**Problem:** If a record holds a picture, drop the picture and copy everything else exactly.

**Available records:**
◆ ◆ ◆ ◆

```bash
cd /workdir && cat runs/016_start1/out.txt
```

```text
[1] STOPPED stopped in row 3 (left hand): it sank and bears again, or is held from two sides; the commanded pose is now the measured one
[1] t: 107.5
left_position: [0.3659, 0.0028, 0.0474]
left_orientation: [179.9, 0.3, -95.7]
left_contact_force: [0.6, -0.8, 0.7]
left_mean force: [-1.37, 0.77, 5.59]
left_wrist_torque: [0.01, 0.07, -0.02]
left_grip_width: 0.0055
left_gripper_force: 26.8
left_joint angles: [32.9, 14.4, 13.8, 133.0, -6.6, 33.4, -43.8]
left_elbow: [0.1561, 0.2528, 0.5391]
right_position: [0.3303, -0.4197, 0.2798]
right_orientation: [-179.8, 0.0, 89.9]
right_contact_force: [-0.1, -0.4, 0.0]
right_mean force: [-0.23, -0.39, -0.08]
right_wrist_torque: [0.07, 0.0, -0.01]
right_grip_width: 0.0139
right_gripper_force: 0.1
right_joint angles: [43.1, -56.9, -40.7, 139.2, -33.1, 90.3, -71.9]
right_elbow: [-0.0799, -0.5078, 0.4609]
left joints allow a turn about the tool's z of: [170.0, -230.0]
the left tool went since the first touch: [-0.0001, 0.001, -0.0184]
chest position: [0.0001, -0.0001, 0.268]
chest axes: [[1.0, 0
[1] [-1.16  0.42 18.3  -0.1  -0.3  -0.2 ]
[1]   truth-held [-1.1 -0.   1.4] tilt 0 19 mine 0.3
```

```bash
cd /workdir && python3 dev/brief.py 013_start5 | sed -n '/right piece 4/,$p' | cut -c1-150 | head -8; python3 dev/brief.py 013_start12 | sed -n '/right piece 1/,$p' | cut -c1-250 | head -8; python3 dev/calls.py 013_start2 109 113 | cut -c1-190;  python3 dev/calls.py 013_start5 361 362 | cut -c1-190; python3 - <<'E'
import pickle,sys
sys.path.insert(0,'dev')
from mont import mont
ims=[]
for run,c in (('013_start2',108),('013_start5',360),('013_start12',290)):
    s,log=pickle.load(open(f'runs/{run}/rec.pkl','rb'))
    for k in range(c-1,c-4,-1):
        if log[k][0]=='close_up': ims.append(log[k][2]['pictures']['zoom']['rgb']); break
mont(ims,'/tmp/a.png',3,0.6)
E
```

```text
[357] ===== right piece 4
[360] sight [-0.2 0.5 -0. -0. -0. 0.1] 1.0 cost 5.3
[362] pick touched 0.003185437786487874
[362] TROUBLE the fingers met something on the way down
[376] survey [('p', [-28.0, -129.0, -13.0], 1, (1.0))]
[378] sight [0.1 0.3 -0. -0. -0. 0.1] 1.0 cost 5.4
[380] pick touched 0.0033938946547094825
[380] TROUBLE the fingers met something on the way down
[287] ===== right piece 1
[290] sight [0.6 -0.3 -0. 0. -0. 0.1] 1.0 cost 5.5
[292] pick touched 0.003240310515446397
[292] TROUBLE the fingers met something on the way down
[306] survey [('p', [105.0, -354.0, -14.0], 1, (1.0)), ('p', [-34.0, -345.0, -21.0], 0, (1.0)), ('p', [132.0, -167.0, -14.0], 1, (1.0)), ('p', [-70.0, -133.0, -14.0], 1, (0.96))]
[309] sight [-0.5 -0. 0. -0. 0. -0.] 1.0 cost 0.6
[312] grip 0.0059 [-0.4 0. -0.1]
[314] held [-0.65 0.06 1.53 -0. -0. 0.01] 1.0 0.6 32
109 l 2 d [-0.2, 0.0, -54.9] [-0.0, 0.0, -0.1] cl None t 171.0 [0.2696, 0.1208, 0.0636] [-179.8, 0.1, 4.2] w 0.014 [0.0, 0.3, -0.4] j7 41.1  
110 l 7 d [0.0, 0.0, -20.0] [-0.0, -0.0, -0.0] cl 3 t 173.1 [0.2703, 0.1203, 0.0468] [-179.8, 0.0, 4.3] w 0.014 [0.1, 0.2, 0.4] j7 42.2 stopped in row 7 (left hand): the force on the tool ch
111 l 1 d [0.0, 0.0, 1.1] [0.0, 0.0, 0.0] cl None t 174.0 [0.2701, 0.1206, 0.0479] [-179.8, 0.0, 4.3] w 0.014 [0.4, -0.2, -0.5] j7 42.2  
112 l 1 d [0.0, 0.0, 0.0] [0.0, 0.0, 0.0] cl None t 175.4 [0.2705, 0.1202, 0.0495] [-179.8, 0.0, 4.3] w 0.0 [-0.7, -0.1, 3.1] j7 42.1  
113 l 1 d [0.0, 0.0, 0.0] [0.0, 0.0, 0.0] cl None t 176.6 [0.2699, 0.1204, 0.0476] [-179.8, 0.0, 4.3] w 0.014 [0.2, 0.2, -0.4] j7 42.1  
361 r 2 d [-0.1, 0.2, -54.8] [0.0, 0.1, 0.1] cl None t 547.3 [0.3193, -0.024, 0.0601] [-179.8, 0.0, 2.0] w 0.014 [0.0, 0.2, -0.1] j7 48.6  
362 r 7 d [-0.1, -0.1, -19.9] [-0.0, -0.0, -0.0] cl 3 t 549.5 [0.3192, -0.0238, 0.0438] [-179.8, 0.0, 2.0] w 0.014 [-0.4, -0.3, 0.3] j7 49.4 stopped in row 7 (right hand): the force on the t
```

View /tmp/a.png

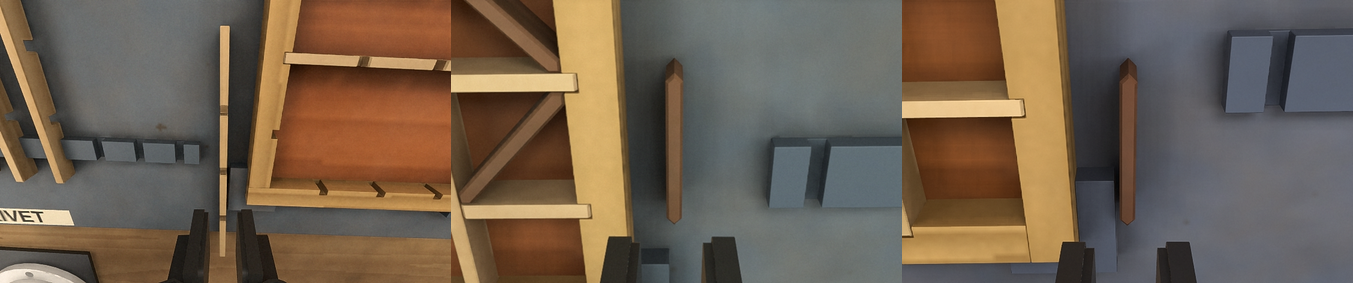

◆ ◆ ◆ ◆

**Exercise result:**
```bash
cd /workdir && cat runs/016_start1/out.txt
```

```text
[1] STOPPED stopped in row 3 (left hand): it sank and bears again, or is held from two sides; the commanded pose is now the measured one
[1] t: 107.5
left_position: [0.3659, 0.0028, 0.0474]
left_orientation: [179.9, 0.3, -95.7]
left_contact_force: [0.6, -0.8, 0.7]
left_mean force: [-1.37, 0.77, 5.59]
left_wrist_torque: [0.01, 0.07, -0.02]
left_grip_width: 0.0055
left_gripper_force: 26.8
left_joint angles: [32.9, 14.4, 13.8, 133.0, -6.6, 33.4, -43.8]
left_elbow: [0.1561, 0.2528, 0.5391]
right_position: [0.3303, -0.4197, 0.2798]
right_orientation: [-179.8, 0.0, 89.9]
right_contact_force: [-0.1, -0.4, 0.0]
right_mean force: [-0.23, -0.39, -0.08]
right_wrist_torque: [0.07, 0.0, -0.01]
right_grip_width: 0.0139
right_gripper_force: 0.1
right_joint angles: [43.1, -56.9, -40.7, 139.2, -33.1, 90.3, -71.9]
right_elbow: [-0.0799, -0.5078, 0.4609]
left joints allow a turn about the tool's z of: [170.0, -230.0]
the left tool went since the first touch: [-0.0001, 0.001, -0.0184]
chest position: [0.0001, -0.0001, 0.268]
chest axes: [[1.0, 0
[1] [-1.16  0.42 18.3  -0.1  -0.3  -0.2 ]
[1]   truth-held [-1.1 -0.   1.4] tilt 0 19 mine 0.3
```

```bash
cd /workdir && python3 dev/brief.py 013_start5 | sed -n '/right piece 4/,$p' | cut -c1-150 | head -8; python3 dev/brief.py 013_start12 | sed -n '/right piece 1/,$p' | cut -c1-250 | head -8; python3 dev/calls.py 013_start2 109 113 | cut -c1-190;  python3 dev/calls.py 013_start5 361 362 | cut -c1-190; python3 - <<'E'
import pickle,sys
sys.path.insert(0,'dev')
from mont import mont
ims=[]
for run,c in (('013_start2',108),('013_start5',360),('013_start12',290)):
    s,log=pickle.load(open(f'runs/{run}/rec.pkl','rb'))
    for k in range(c-1,c-4,-1):
        if log[k][0]=='close_up': ims.append(log[k][2]['pictures']['zoom']['rgb']); break
mont(ims,'/tmp/a.png',3,0.6)
E
```

```text
[357] ===== right piece 4
[360] sight [-0.2 0.5 -0. -0. -0. 0.1] 1.0 cost 5.3
[362] pick touched 0.003185437786487874
[362] TROUBLE the fingers met something on the way down
[376] survey [('p', [-28.0, -129.0, -13.0], 1, (1.0))]
[378] sight [0.1 0.3 -0. -0. -0. 0.1] 1.0 cost 5.4
[380] pick touched 0.0033938946547094825
[380] TROUBLE the fingers met something on the way down
[287] ===== right piece 1
[290] sight [0.6 -0.3 -0. 0. -0. 0.1] 1.0 cost 5.5
[292] pick touched 0.003240310515446397
[292] TROUBLE the fingers met something on the way down
[306] survey [('p', [105.0, -354.0, -14.0], 1, (1.0)), ('p', [-34.0, -345.0, -21.0], 0, (1.0)), ('p', [132.0, -167.0, -14.0], 1, (1.0)), ('p', [-70.0, -133.0, -14.0], 1, (0.96))]
[309] sight [-0.5 -0. 0. -0. 0. -0.] 1.0 cost 0.6
[312] grip 0.0059 [-0.4 0. -0.1]
[314] held [-0.65 0.06 1.53 -0. -0. 0.01] 1.0 0.6 32
109 l 2 d [-0.2, 0.0, -54.9] [-0.0, 0.0, -0.1] cl None t 171.0 [0.2696, 0.1208, 0.0636] [-179.8, 0.1, 4.2] w 0.014 [0.0, 0.3, -0.4] j7 41.1  
110 l 7 d [0.0, 0.0, -20.0] [-0.0, -0.0, -0.0] cl 3 t 173.1 [0.2703, 0.1203, 0.0468] [-179.8, 0.0, 4.3] w 0.014 [0.1, 0.2, 0.4] j7 42.2 stopped in row 7 (left hand): the force on the tool ch
111 l 1 d [0.0, 0.0, 1.1] [0.0, 0.0, 0.0] cl None t 174.0 [0.2701, 0.1206, 0.0479] [-179.8, 0.0, 4.3] w 0.014 [0.4, -0.2, -0.5] j7 42.2  
112 l 1 d [0.0, 0.0, 0.0] [0.0, 0.0, 0.0] cl None t 175.4 [0.2705, 0.1202, 0.0495] [-179.8, 0.0, 4.3] w 0.0 [-0.7, -0.1, 3.1] j7 42.1  
113 l 1 d [0.0, 0.0, 0.0] [0.0, 0.0, 0.0] cl None t 176.6 [0.2699, 0.1204, 0.0476] [-179.8, 0.0, 4.3] w 0.014 [0.2, 0.2, -0.4] j7 42.1  
361 r 2 d [-0.1, 0.2, -54.8] [0.0, 0.1, 0.1] cl None t 547.3 [0.3193, -0.024, 0.0601] [-179.8, 0.0, 2.0] w 0.014 [0.0, 0.2, -0.1] j7 48.6  
362 r 7 d [-0.1, -0.1, -19.9] [-0.0, -0.0, -0.0] cl 3 t 549.5 [0.3192, -0.0238, 0.0438] [-179.8, 0.0, 2.0] w 0.014 [-0.4, -0.3, 0.3] j7 49.4 stopped in row 7 (right hand): the force on the t
```

View /tmp/a.png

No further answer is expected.